ある時代、多良間島では、一人前の歳になるとみんな、粟と精米した米の俵を税として上納しなければなりませんでした。
その俵とは、三斗入りを一俵として数えて、それぞれ三俵ずつ納めていました。
その時代、粟と米が豊かに実った年には、人々は年貢を無事に納め終えてはじめて、一安心したものでした。それから残った物を、それから一年間の家族の食料にしたり、他の物と交換しながらやりくりし、暮らしていました。
反対に、粟や米が豊かに実らなかった年の場合、それからの一年間の暮らしがどれほど大変だったかは、今更言うまでもありません。
さて、ある年の、多良間島に粟と米を収穫する時期がやってきた時のことです。
驚いたことに、収穫する筈だった粟も米も、島から全てなくなっていたのでした。

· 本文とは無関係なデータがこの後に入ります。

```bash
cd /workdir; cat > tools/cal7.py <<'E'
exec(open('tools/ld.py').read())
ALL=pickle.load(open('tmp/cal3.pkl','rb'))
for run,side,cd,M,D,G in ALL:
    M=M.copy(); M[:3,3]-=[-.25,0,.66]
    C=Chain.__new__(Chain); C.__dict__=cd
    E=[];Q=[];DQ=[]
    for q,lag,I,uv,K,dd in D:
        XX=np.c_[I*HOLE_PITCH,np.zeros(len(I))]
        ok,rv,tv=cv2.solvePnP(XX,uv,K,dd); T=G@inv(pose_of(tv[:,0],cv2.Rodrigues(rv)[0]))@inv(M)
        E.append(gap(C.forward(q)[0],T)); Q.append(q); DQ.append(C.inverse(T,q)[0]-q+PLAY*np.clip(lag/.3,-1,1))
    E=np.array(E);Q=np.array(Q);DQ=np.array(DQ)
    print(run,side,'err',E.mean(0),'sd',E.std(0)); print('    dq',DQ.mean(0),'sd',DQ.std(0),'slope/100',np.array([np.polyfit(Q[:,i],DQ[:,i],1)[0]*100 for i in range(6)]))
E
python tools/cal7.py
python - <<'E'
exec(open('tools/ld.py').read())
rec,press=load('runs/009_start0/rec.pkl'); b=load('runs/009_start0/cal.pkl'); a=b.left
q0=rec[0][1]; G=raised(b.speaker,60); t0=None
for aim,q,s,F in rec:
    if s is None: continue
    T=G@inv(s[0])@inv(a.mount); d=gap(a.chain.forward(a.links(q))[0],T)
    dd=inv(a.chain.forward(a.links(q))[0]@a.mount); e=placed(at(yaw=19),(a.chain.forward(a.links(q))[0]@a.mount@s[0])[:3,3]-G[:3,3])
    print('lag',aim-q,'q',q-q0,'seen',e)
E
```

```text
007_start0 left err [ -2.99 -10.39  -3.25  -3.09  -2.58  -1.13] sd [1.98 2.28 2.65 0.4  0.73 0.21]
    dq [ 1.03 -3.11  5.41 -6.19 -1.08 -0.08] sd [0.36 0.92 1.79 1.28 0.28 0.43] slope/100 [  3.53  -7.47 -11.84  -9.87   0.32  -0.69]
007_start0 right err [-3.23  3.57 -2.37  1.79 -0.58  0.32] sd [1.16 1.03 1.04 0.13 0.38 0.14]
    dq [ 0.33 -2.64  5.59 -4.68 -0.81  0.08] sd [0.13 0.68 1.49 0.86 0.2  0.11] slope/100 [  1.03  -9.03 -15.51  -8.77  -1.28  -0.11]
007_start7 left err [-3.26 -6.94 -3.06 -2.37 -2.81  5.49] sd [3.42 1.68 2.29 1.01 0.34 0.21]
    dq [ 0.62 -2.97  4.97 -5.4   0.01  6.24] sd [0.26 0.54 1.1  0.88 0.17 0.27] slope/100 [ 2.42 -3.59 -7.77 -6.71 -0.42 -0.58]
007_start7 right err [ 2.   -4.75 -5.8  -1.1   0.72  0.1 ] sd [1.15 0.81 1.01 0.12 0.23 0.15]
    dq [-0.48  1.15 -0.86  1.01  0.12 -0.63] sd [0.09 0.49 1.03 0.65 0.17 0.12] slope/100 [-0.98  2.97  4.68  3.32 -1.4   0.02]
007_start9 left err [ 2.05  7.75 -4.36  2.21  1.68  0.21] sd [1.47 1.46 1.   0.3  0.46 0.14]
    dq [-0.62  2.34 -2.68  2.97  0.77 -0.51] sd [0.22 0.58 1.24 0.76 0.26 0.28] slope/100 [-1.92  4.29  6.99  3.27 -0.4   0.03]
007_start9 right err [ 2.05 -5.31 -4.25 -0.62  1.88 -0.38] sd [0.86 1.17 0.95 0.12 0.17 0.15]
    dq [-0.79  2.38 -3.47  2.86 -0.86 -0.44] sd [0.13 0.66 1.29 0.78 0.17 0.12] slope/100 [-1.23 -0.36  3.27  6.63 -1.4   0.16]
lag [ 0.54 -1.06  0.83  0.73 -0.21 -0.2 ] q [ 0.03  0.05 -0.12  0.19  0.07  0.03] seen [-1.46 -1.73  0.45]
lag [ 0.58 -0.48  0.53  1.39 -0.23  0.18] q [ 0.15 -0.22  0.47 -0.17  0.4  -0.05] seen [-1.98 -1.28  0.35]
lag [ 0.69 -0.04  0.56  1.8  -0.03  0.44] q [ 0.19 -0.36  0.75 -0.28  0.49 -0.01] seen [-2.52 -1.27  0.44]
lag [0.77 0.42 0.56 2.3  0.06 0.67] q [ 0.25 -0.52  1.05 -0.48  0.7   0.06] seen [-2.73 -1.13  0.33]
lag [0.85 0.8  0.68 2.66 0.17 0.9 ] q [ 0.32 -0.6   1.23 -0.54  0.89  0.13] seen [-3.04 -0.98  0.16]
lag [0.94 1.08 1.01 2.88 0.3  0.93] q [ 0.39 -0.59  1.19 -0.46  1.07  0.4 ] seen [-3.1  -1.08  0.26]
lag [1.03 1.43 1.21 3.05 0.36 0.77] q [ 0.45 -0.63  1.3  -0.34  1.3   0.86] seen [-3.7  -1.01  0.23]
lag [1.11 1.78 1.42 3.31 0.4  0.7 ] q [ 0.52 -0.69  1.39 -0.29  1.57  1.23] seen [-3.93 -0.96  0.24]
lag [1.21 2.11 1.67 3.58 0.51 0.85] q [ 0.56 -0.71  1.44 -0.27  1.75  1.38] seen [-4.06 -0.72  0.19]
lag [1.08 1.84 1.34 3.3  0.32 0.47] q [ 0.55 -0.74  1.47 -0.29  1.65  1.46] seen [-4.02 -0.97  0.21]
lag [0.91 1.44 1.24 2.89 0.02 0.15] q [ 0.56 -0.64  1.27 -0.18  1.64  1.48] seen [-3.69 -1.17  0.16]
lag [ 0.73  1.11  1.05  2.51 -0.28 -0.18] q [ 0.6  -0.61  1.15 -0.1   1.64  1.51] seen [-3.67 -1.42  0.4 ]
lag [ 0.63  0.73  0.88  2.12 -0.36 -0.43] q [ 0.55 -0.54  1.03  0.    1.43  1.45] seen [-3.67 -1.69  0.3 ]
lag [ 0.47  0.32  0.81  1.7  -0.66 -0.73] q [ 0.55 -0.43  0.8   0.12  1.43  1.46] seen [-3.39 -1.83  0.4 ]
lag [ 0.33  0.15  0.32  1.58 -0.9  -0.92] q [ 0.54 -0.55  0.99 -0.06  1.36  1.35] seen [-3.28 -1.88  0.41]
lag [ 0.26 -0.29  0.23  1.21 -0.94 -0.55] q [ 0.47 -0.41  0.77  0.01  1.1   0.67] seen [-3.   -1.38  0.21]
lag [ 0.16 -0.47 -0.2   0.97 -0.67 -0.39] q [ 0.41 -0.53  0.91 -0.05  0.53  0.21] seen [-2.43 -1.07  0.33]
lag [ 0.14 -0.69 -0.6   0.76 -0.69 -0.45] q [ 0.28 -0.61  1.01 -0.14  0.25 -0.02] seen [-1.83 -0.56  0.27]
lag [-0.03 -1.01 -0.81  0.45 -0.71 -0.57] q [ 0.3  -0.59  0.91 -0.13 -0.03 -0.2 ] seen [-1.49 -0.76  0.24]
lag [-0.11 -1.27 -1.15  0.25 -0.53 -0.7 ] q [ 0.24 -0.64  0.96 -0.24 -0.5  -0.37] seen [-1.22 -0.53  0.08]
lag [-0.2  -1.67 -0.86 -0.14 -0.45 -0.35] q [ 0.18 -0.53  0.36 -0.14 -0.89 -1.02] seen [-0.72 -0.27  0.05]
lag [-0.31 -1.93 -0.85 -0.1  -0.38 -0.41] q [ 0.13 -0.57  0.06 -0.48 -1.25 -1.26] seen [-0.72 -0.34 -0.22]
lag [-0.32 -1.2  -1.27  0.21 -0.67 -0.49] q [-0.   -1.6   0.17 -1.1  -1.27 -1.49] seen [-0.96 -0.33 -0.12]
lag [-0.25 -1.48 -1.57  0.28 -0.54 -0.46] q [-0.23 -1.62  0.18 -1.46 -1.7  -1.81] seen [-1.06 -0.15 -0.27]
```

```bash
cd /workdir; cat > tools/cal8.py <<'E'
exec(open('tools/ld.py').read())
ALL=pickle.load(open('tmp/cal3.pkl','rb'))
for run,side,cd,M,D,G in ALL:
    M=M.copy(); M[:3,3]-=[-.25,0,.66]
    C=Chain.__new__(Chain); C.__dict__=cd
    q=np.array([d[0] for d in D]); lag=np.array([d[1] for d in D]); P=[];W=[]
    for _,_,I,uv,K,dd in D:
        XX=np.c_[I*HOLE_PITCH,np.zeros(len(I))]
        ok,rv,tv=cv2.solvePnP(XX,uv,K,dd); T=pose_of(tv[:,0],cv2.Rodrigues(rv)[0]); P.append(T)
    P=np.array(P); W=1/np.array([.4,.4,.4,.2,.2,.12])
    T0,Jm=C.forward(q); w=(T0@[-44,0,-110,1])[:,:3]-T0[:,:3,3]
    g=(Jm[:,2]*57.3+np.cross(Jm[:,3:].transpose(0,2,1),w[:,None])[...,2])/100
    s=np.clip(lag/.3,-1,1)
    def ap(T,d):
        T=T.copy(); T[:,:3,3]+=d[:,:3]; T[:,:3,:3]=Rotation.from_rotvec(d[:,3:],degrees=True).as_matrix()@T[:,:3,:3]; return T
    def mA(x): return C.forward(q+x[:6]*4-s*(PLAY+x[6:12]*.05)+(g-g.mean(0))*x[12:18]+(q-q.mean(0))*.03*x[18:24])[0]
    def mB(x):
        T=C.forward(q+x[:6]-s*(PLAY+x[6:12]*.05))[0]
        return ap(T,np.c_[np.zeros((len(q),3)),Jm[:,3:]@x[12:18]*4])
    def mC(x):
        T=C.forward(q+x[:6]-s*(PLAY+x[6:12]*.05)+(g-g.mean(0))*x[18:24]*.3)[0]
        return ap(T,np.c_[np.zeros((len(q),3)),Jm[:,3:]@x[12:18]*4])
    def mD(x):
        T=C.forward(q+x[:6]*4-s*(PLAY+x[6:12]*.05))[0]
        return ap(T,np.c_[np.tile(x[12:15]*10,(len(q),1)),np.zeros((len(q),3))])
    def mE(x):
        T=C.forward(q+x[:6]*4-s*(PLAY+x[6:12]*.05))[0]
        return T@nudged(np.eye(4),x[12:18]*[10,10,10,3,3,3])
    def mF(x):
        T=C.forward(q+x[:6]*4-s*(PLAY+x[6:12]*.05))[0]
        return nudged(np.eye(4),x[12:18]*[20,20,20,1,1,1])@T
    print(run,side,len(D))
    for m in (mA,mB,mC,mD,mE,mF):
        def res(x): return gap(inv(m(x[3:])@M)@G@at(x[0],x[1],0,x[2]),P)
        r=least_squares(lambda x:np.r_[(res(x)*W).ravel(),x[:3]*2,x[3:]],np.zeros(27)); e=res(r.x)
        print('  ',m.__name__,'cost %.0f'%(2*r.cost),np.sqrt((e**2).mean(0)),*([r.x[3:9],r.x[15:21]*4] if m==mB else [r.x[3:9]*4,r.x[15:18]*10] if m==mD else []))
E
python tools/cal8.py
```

当然、島中、大騒ぎになりました。
ところが誰の仕業か一向にわからず、また何者がやって来て苅り取るのか理由もわかりません。それでいて、それからも盗みはずっと続き、同じことが、それから何年も続いたのでした。
ある者は考えました。
「いくらみんなで相談し、また、みんなで順番に見張りを立てたところで、少しも状況は良くなっていない。こんな事がこれ以上続けば、やがて家族がみんな飢え死にしてしまう。兎に角、こうなったら、他人任せにしてばかりではいられない。みんなには黙って、一晩中、畑で見張って犯人を突き止めてやろう。」と、そう決心した者がおりました。
さて、その夜になりました。
月の明かりで畑に映し出されたものですが、それは山羊のようでもあり、しかしよく見てみると、何とも言いようのない初めて見る動物達でした。それらは何処からともなく集まって来て、粟をあっという間に全て苅り取ると、急いで担ぐなり逃げ出したのでした。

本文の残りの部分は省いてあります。